Friday, March 3, 2017

TCHO: Mint Chip Gelato

Now that I've stopped ignoring TCHO for inexplicable reasons, it's time to approach a bar I've been seeing at the store for a while. This would be their Mint Chip Gelato. You'll note that the cocoa content of this chocolate is 64%, somewhat higher than the past couple of bars I've reviewed though still around the middle range. It makes sense in this case to stick to a low cocoa content because of the sweet and casual, dessert style of gelato and ice cream; I am glad, though, that the content isn't so low as the 50's. Now, as I was picking up the bar to photograph, I couldn't resist glancing back at the ingredients list, and what did I there find? Freeze dried gelato. That's right, the name Mint Chip Gelato is quite literal, and that's possibly very weird; I had expected there would be some sort of creaminess to this chocolate that would mimic gelato, not actually gelato inside.

I mean, the wrapper does feature a big scoop of gelato, so maybe I should have taken them literally. It's a fun wrapper that, what with the ice cream and deep blue-green and gold dots and multiple labels, still manages to look clean and simple. I like how the labelling is all honest on the front, saying that it's "made with organic chocolate." This is because, of course, while the chocolate is organic and fair trade and the sugar and vanilla beans in the chocolate are organic, none of the ingredients in the freeze dried gelato are organic or anything. (In case you were wondering, the gelato contains milk, sugar, carob four, and mint oil, which sounds slightly random to me.) I'm being silly in calling this "their honesty" but I'm also serious: it's good for a company to admit straightaway what type of ingredients they're using.

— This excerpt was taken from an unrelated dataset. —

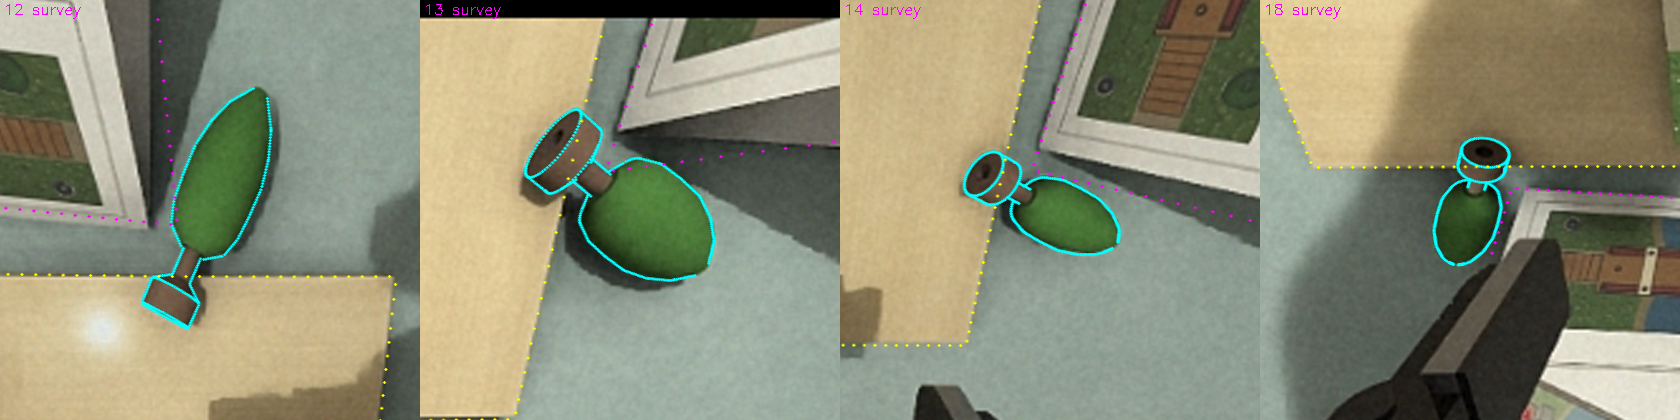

On the back of the bar, you can see all of the gelato bits like crisped rice, and when you break apart the pieces of chocolate, you can see them inside as little white pieces, like specks of slivered almonds. You can feel the mint as soon as the chocolate touches your mouth. I don't know that, afterward, the mint tastes particularly strong; it just shows up early on. And honestly, it isn't my favorite mint taste. It reminds me more of cheap mint chocolate candies than fresh mint. (They "mint oil" here is vague, as such a phrase can mean many things.)

As far as the whole freeze drying thing, I don't think it was worth it. Those chips of gelato have that air bubble light crunch that you'd expect from something that's freeze dried. This means that they give no creaminess to the texture: the chocolate is creamier. As far as flavor, there are a lot of these pieces of gelato but not enough in order to give the taste of cream and milk. So it's gelato chocolate with neither the texture nor the flavor of creamy gelato.

Sure, if you let the chocolate melt more rather than chewing it more, you will get more of an ice cream feel. But generally with flavored chocolate and especially with chocolate with pieces of crunchiness in it, people tend to chew the chocolate more than let it melt. So that probably doesn't help much, anyway.

The 64% chocolate is fine. It serves its purpose well. This isn't a particularly sweet bar of chocolate (that is, it is of the sweeter sort, but not like candy sweet or milk chocolate sweet), neither does it introduce darkness or bitterness of any kind. The chocolate adds more of a stable, general chocolate flavor. Whenever mint is involved, after all, all of the other flavors tend to take the backseat.

So I don't entirely know what to say in conclusion. This chocolate bar tastes good. It just isn't what I expected. When you put a big scoop of ice cream on the front, I want more of an ice cream effect. Even the more candy-like offerings of ice cream chocolates from Klondike and Godiva gave that, though of course they did it through a creamy filling. And a creamy filling is, in any case, something you can do in a bar, just ask Ritter Sport. Basically, that was the type of effect I thought I was going to get after seeing that big scoop of ice cream. So I guess what I'm asking for is slightly different package marketing--or just forget the whole freeze-dried gelato thing in favor of another, more effective approach. You don't always literally use that whose effect you're trying to replicate.

I mean, I'm enjoying this bar. It makes for a great dessert chocolate, it really does, since it has both that sense of sweetness and the mild dark chocolate. So I'm not sorry I tried it and I can recommend it; just know that it won't have the creamy gelato effect.